We lay down on the bed, and as anyone who’s ever done this in a store knows, you lie there like you’ve just thrown out your back, all stiff and self conscious, and the guy says, “Now Penny, you may not know what this means, but Alan, you probably know what rebar is.” Penny went even more rigid, stiff as a magician’s assistant in the big levitation trick and muttered, teeth clenched, “I know what rebar is.” She’s nobody’s dummy. Obliviously he went on, describing in detail, to just me of course, the bed’s wonderful construction using the same technology interstate highways are built from.

So we tried a few more beds- no more mention of concrete reinforcement- and, against my better judgment, I blurted out something about frames. He gave me this conspiratorial look and motioned for us to follow him to the rear of the store, out of earshot of a poor unsuspecting couple that had just wandered in. He pointed to a bed frame hanging on a wall and whispered, “That frame is normally $99.99, but I’m going to throw it in for free.” His eyes bugged out on the word “free”.

Now things were getting serious. Fifteen hundred bucks for a bed, but the frame’s free. Meanwhile, Penny’s giving me that look, like “let’s get out of here now if you know what’s good for you”. If it’s possible for eyes to have clenched teeth, this was it.

So, being the head of our marriage since I know all about rebar and all, I said that we had just started our search and we “would think about it”. Brad immediately whipped out his cell phone and said, “Let me call my manager and see what I can do.” Who knew car salesman DNA was so pervasive?

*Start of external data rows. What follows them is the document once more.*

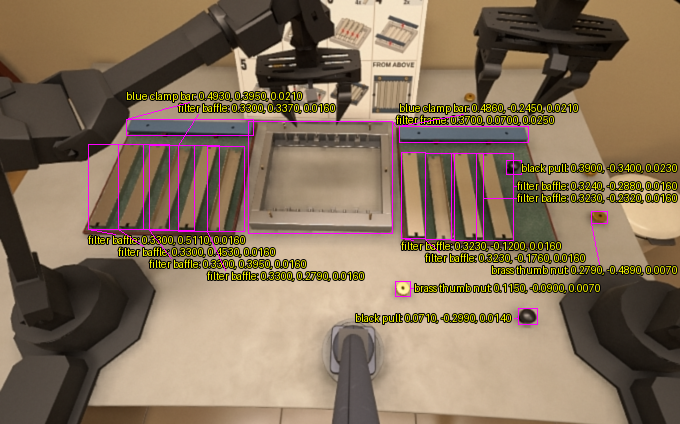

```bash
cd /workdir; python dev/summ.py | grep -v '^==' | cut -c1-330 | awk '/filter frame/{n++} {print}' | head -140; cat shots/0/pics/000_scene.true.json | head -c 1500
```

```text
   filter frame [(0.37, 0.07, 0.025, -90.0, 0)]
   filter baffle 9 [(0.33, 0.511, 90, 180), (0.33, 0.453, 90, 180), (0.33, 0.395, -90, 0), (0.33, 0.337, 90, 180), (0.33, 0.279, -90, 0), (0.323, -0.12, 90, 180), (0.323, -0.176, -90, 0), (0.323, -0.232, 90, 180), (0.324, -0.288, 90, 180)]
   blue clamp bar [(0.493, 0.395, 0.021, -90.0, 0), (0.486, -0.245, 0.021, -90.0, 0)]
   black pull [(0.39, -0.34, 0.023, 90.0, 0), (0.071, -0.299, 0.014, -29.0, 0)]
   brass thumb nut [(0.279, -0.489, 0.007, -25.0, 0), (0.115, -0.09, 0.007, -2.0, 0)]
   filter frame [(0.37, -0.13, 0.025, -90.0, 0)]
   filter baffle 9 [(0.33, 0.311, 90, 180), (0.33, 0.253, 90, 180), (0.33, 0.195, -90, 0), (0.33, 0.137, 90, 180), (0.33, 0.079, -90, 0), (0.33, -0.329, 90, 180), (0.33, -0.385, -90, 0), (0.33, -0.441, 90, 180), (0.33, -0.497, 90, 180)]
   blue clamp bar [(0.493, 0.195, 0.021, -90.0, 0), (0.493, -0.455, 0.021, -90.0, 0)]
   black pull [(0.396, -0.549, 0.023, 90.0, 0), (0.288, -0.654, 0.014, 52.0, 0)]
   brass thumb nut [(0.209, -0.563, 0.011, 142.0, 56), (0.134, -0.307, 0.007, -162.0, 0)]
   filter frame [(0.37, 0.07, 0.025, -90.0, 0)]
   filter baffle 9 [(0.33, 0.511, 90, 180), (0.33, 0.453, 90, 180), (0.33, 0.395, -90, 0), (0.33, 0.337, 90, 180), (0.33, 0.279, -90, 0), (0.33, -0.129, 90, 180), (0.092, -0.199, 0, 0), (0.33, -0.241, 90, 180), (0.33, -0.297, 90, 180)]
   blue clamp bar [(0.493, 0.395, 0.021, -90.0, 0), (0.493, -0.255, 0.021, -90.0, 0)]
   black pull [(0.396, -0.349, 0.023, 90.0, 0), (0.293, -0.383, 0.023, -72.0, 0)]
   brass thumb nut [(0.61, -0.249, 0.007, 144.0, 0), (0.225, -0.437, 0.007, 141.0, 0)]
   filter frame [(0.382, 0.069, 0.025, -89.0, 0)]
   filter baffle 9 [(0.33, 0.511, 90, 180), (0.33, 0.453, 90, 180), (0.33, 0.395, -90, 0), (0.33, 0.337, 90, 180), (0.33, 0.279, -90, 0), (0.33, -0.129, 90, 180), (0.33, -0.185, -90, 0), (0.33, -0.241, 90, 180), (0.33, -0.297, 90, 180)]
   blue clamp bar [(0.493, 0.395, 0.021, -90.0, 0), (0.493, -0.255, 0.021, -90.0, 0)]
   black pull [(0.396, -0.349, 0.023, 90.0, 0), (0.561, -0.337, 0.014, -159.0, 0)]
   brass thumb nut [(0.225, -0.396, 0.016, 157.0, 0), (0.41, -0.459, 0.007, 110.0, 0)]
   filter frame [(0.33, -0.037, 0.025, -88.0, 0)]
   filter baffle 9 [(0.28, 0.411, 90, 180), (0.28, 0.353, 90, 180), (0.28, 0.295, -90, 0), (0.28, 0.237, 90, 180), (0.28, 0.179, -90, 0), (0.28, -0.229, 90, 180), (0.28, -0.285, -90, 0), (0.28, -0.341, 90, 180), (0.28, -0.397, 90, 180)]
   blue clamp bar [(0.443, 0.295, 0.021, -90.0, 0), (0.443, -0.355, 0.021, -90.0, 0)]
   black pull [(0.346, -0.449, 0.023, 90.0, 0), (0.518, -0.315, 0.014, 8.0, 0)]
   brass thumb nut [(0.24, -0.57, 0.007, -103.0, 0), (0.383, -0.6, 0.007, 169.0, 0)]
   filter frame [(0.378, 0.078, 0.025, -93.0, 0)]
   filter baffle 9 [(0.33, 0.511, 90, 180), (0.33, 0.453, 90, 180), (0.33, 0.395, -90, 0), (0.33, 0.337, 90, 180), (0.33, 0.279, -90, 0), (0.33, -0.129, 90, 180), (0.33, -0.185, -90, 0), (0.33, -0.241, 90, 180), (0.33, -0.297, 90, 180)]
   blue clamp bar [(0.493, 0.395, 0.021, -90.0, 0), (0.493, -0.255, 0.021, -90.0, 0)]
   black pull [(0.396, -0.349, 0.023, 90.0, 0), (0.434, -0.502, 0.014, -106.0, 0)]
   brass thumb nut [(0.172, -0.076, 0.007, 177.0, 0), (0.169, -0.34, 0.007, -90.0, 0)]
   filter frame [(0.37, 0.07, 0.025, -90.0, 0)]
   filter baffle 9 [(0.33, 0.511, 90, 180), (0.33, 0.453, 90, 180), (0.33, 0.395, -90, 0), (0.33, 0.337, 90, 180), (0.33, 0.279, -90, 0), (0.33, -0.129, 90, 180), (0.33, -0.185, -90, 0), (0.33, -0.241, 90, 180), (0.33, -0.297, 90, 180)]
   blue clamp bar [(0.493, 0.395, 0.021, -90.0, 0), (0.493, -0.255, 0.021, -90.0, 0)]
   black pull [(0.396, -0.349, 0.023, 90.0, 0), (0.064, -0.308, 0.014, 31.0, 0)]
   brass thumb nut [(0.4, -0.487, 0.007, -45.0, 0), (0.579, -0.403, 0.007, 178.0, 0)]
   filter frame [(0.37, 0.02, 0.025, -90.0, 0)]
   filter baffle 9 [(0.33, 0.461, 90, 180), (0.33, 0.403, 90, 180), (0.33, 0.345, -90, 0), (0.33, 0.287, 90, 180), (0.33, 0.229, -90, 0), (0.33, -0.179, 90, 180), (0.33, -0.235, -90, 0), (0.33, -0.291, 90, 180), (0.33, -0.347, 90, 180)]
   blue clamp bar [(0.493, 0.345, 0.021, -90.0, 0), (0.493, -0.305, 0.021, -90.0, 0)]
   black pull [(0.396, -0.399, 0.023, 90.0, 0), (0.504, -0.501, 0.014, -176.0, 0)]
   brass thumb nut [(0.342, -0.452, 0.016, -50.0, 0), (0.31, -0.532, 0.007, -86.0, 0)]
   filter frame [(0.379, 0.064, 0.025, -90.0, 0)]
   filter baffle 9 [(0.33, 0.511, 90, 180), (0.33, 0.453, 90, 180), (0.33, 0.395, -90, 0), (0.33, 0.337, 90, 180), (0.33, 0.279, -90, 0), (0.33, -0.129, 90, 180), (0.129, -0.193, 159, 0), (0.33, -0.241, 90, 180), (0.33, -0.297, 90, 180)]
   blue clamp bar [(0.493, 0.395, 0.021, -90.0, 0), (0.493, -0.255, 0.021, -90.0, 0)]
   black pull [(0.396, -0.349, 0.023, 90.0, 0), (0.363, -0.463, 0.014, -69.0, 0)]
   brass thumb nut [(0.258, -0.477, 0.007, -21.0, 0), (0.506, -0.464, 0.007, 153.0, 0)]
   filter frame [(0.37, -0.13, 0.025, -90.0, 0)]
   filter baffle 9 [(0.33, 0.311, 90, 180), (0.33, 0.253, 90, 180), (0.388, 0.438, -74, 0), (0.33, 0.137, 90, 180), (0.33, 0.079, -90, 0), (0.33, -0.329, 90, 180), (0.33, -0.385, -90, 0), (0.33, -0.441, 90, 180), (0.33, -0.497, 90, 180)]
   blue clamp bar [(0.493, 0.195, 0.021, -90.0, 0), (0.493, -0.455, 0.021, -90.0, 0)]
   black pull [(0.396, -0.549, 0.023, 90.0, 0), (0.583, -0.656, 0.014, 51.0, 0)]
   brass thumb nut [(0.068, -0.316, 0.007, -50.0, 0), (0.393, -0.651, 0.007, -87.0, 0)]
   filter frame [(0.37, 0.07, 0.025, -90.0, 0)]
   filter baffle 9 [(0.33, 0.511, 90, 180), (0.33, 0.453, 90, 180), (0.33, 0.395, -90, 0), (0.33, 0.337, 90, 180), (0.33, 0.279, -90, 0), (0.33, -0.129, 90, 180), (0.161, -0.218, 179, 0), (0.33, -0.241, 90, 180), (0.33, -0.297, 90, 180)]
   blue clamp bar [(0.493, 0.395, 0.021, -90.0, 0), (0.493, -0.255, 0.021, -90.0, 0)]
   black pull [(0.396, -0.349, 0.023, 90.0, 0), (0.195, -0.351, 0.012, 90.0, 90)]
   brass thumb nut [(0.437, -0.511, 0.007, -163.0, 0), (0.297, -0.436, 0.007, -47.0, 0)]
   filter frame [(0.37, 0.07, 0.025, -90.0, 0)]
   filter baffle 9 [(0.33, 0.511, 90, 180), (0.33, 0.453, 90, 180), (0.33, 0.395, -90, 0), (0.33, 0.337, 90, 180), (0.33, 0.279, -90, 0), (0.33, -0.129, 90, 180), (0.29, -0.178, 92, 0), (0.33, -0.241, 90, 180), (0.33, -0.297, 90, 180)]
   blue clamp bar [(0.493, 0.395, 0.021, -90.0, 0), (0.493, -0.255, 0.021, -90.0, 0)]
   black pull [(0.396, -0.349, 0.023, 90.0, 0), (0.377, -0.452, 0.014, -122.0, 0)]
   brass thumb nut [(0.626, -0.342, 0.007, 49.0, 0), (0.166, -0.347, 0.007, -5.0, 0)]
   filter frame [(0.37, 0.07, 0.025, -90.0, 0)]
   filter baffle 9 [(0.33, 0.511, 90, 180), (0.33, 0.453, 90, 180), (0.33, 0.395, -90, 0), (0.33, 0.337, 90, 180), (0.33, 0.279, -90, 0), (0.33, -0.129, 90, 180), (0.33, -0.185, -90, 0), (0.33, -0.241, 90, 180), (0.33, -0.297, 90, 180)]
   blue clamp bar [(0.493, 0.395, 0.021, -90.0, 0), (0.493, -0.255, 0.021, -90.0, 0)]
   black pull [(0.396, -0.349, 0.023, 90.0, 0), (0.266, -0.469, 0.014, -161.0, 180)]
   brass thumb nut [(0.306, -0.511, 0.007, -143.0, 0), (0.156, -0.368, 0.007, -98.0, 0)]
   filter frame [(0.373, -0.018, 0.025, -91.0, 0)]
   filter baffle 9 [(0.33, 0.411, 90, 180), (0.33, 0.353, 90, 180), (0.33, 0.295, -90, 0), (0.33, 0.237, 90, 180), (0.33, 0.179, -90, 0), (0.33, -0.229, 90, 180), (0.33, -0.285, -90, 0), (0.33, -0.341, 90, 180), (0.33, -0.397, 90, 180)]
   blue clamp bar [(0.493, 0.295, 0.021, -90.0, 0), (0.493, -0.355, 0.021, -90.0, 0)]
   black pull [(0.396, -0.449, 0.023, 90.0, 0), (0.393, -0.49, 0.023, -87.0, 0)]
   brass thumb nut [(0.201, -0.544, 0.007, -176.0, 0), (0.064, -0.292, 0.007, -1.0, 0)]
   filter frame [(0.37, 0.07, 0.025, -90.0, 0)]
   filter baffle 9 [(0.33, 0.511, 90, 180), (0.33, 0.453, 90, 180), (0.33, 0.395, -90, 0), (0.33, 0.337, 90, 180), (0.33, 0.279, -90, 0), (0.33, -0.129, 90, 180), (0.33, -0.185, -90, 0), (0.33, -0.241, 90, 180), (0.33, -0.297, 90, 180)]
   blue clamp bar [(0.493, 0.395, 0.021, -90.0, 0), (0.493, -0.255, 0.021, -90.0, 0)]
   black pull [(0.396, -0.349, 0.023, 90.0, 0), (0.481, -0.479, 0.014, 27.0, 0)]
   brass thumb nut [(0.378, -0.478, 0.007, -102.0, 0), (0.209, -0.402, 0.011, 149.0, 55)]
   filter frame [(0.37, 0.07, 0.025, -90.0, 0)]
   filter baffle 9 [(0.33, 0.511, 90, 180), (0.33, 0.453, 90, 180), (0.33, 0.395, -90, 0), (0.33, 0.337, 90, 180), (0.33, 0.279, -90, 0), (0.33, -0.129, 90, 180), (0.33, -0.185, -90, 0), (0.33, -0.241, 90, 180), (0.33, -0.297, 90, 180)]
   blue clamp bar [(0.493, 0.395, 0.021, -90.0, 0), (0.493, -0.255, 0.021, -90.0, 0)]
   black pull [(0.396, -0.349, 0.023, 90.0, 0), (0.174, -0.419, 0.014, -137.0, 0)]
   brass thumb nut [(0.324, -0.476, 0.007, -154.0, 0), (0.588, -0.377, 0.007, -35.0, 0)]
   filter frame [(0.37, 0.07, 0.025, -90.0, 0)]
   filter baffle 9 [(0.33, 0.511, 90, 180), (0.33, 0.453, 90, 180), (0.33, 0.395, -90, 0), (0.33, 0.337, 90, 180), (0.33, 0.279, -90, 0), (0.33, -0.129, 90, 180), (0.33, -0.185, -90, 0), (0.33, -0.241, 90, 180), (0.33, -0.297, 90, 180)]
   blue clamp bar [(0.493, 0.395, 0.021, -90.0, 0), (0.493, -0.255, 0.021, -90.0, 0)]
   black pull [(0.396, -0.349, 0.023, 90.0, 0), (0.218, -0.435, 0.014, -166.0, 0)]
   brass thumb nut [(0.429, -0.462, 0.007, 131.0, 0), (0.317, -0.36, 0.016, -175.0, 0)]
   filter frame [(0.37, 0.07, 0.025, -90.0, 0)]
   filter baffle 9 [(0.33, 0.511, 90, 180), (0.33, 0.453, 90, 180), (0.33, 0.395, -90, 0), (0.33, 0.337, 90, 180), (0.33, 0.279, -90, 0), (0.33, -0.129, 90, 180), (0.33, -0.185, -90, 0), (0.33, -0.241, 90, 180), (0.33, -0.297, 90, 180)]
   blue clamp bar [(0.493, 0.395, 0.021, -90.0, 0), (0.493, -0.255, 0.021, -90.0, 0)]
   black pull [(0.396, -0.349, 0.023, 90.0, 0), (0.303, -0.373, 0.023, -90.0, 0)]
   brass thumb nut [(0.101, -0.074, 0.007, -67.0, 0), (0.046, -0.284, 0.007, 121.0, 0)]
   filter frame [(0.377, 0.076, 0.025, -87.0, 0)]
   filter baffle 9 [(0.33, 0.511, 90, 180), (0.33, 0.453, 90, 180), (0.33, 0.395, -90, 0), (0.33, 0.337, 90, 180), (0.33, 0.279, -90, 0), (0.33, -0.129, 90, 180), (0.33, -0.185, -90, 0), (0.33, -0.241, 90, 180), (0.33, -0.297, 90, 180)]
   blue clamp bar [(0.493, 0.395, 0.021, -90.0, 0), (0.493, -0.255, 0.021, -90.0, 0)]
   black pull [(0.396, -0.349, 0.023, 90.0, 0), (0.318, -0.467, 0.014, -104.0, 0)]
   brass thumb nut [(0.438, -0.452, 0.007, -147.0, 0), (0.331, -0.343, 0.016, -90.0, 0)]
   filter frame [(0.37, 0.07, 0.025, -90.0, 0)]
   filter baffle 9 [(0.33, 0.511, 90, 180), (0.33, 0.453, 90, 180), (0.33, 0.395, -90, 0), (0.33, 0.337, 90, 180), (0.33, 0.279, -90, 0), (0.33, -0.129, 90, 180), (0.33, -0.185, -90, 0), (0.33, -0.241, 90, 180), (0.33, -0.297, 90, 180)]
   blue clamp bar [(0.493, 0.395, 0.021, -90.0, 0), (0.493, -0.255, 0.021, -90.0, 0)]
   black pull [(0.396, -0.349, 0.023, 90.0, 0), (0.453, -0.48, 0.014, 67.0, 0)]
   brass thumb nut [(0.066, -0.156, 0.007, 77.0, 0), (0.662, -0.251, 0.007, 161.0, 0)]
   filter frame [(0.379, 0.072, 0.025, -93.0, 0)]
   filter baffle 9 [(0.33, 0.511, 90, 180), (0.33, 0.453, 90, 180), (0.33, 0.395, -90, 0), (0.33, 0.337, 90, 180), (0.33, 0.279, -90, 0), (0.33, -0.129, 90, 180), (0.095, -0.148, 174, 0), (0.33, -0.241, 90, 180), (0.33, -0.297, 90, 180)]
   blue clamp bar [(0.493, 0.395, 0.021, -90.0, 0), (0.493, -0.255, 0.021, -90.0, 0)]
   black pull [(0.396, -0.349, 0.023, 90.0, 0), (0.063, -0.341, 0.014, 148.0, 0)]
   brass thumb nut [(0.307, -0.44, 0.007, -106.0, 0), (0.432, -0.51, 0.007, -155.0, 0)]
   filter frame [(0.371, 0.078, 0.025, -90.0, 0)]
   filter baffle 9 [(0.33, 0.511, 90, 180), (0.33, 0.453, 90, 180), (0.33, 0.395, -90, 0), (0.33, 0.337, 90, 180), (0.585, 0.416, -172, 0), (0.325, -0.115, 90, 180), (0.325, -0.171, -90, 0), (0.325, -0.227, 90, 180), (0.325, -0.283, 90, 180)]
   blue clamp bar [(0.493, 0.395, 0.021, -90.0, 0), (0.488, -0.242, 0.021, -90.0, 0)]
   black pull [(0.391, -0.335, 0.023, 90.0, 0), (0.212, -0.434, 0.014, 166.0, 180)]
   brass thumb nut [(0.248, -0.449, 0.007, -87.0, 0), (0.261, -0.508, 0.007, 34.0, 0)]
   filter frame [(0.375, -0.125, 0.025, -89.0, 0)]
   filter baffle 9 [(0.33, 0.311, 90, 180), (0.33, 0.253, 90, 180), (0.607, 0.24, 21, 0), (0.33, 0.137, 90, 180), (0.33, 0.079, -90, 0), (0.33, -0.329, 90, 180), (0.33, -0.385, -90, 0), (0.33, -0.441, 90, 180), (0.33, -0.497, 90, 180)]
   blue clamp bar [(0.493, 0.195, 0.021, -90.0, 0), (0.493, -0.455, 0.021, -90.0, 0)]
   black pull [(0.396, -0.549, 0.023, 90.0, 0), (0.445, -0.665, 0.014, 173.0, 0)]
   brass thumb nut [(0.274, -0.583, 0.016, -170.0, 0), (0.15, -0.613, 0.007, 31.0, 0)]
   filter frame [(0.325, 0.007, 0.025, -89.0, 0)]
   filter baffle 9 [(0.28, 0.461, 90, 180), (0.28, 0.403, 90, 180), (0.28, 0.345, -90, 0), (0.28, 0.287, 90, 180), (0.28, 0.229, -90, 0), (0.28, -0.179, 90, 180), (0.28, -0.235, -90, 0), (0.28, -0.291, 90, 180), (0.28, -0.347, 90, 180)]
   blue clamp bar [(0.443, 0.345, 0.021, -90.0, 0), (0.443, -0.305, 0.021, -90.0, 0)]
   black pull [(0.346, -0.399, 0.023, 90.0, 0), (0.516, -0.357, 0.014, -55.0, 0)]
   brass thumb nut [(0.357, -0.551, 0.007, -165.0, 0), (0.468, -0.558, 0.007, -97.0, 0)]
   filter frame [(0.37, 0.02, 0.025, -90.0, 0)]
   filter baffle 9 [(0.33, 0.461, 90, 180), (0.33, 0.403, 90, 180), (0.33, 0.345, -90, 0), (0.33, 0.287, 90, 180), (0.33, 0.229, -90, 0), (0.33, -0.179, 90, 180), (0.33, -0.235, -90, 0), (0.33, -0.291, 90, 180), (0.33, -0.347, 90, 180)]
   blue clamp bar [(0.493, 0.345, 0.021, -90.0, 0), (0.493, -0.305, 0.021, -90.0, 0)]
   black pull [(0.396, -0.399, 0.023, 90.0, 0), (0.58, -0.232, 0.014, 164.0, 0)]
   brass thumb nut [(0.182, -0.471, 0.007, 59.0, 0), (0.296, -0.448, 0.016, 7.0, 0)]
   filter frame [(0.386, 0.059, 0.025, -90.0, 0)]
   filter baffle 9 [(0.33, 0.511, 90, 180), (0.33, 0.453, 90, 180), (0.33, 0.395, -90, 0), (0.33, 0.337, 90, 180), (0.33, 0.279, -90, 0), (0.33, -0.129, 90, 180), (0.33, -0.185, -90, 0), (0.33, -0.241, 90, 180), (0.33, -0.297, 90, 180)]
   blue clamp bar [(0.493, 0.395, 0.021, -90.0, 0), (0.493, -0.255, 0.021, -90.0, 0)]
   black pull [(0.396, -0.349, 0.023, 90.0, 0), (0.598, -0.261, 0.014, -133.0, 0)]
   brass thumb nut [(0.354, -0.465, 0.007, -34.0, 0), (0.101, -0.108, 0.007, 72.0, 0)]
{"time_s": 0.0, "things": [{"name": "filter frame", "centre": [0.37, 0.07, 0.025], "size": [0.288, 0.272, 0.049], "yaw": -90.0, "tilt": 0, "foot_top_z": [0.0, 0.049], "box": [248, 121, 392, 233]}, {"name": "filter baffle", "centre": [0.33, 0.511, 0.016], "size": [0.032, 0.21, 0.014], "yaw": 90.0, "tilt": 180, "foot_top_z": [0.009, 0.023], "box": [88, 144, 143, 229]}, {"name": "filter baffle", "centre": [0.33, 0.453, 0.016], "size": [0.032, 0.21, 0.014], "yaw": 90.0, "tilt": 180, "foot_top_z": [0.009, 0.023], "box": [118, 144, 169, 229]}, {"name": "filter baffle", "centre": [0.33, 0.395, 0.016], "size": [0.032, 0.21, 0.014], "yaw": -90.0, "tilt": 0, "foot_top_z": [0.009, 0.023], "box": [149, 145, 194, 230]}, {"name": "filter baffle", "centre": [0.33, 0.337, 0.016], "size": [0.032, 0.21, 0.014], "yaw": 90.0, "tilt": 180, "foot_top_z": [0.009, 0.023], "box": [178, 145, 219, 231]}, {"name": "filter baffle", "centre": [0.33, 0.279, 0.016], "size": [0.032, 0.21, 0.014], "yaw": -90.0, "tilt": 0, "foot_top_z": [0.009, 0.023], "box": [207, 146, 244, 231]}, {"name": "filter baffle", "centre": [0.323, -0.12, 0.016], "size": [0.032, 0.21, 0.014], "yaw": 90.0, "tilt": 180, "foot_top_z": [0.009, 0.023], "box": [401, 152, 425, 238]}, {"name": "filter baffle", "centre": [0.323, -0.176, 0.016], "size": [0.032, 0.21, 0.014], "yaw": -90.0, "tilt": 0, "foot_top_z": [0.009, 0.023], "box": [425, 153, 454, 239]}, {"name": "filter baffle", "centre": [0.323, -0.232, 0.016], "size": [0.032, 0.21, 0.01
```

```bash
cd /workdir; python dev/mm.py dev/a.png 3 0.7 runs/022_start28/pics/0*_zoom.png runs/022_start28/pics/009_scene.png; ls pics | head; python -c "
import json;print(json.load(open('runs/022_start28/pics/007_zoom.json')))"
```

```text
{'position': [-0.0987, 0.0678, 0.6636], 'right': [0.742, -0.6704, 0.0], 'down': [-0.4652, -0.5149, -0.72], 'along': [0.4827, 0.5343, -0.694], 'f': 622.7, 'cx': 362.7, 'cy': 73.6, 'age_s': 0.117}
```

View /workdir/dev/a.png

Penny immediately slammed her hand down on a nearby counter and said, no clenched teeth now, “I’ve had enough of this crap!”, and stormed out of the store. I turned to Brad, both our jaws dropped, and I meekly trailed after her, first holding the door for the other couple.

We eventually got our new bed, frame and all, but every time we go by a construction site we giggle and eyebrows are raised.